今天,2020年6月14日,标志着Workingman’s Dead发行50周年。为了庆祝这个特别的日子,我们发布了我们<а href="https://anthology.vinylmeplease.com/collections/anthology/products/vmp-anthology-grateful-dead?gclid=EAIaIQobChMIhvfZwfD86QIVqopaBR0JDgMqEAAYASAAEgJe9vD_BwE">Grateful Dead Anthology中包含的内页书摘,书中包含当代音乐人物关于该系列中八张专辑及其对他们生活和音乐方法的影响的文章。以下是Dirty Projectors乐队的Dave Longstreth对Workingman's Dead重要性的评论。
照片由Herbie Greene提供。
《Workingman’s Dead》的故事在于它是从Grateful Dead早期作品的巴洛克风格、酸性风格的迷幻音乐,转变为泛黄的美国乡村音乐。这是1966年至1970年间的一批唱片之一——包括John Wesley Harding、Sweetheart Of The Rodeo、Beggars Banquet、Let It Be等——放弃了60年代中期的涡纹和鼠尾草,转向了带有乡村、根源、民谣和蓝草色彩的声音。这是为走出城市回归土地而创作的音乐——正如加西亚对罗伯特·亨特所说的“工人的音乐”。

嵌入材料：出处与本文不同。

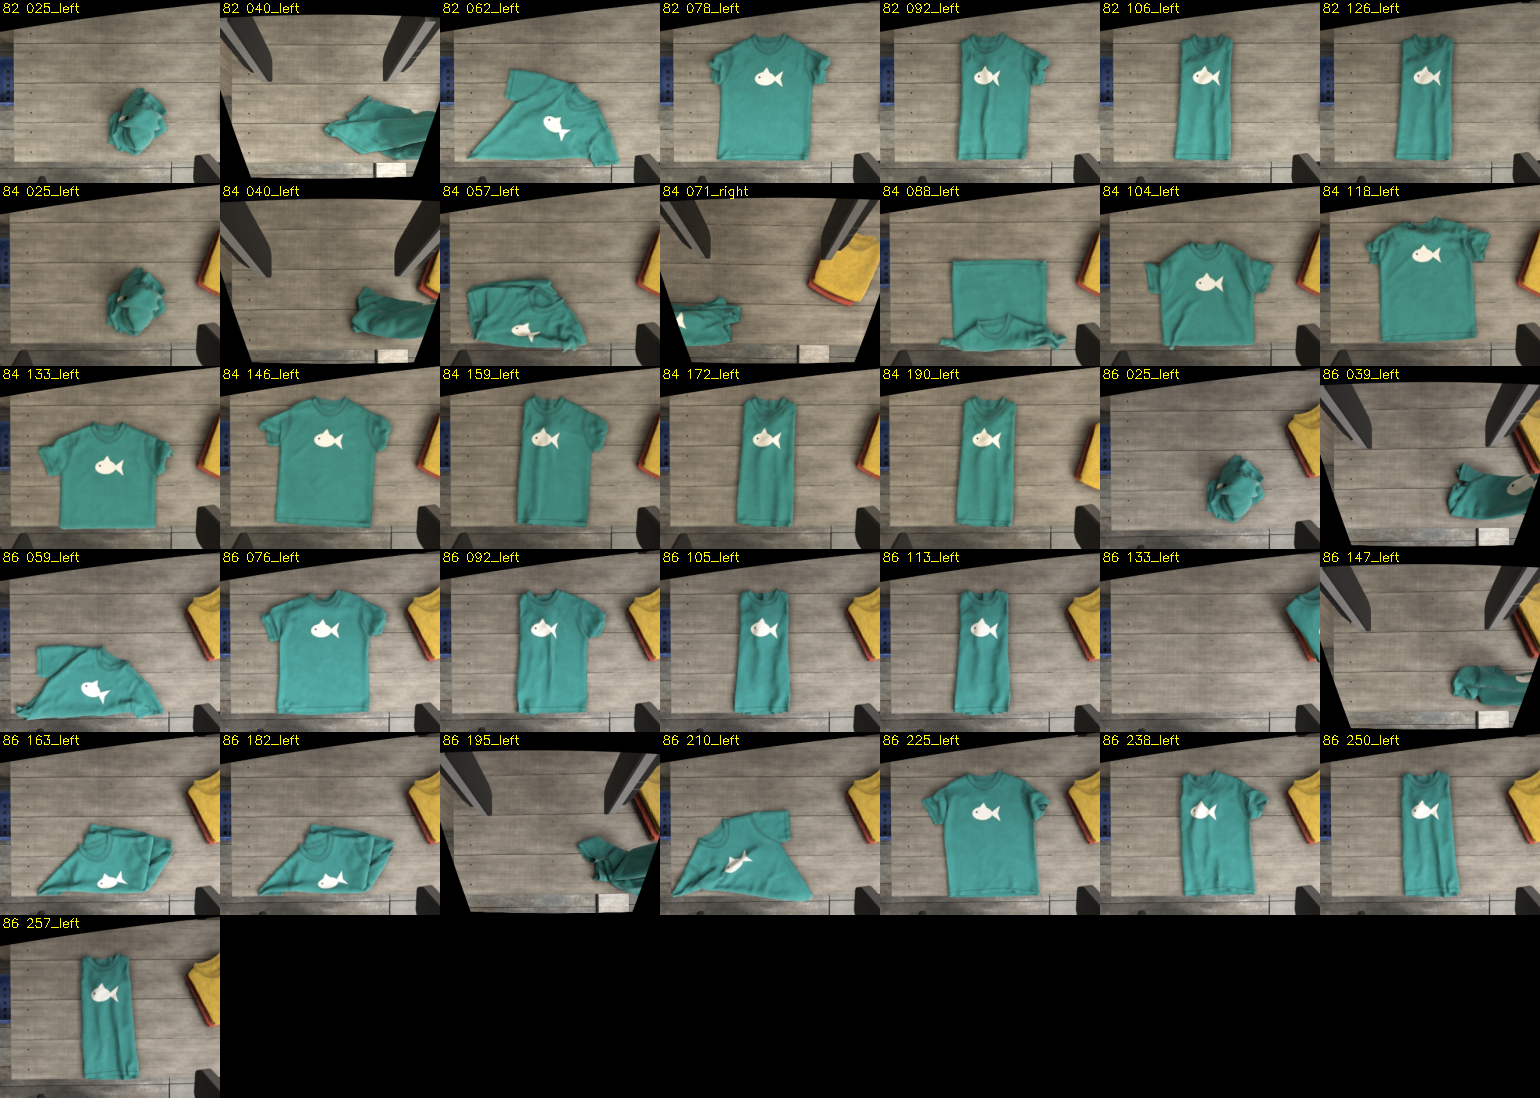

我父母那本旧旧的、破旧的Workingman’s Dead专辑在我小时候一直在我们家不停地播放:是用来洗碗和抚摸狗的音乐。在我意识到这张专辑是一个波西米亚文化的“圣经”之前,我花了很长时间来理解它的地位:那是一种回归土地的圣杯。或许是他们六十年代激进身份的最后一次激进行为,我的父母在1973年从旧金山湾区搬到了纽约上州——他们在那里在Fillmore看过几次Dead——开始了一小片农场。除此之外,他们在某种程度上遵循着Workingman’s Dead的手册。
所以,60年代末和70年代初的湾区的涡纹和鼠尾草是我神话般的前史。泛黄的美国乡村音乐是我和我哥哥的起点。想想我29岁的时候——比Jerry制作这张专辑时大了一岁——我也搬到了纽约上州的一个偏远地区,制作Dirty Projectors自己的返璞归真的专辑Swing Lo Magellan。对我来说,这似乎表明了Workingman’s Dead的根既向过去深扎,也向未来延伸。
明确一个原型的形成,几乎是专辑更高的成就没有了!
Workingman’s Dead因多种原因而是一张伟大的专辑。从创新的电钢琴和踏板钢琴所带来的紫色山脉的壮丽(“High Time”,“Dire Wolf”)到荒诞的趣味夸张(“New Speedway Boogie”,“Easy Wind”)和灵活的平舌拨弦与班卓琴(“Cumberland Blues”),这张专辑是一个吉他的国度。而且,我就是喜欢Jerry在“Casey Jones”和“High Time”中通过Leslie旋转音箱的Stratocaster的声音。
这些歌曲在和声上是不正统的,和声进程既具音乐性又富有灵感。“Uncle John’s Band!”的意外小调结尾!“High Time!”中间不约而同的调变化!“Black Peter”中的九和弦,几乎像萨蒂的节奏动作!而且,就算这张专辑都显得太音乐化,它也呈现出自身的阴阳:每当像“Dire Wolf”的桥段那样好得没法重复的迷宫出现时,就会有像“Easy Wind”那样的两和弦的布鲁斯演绎。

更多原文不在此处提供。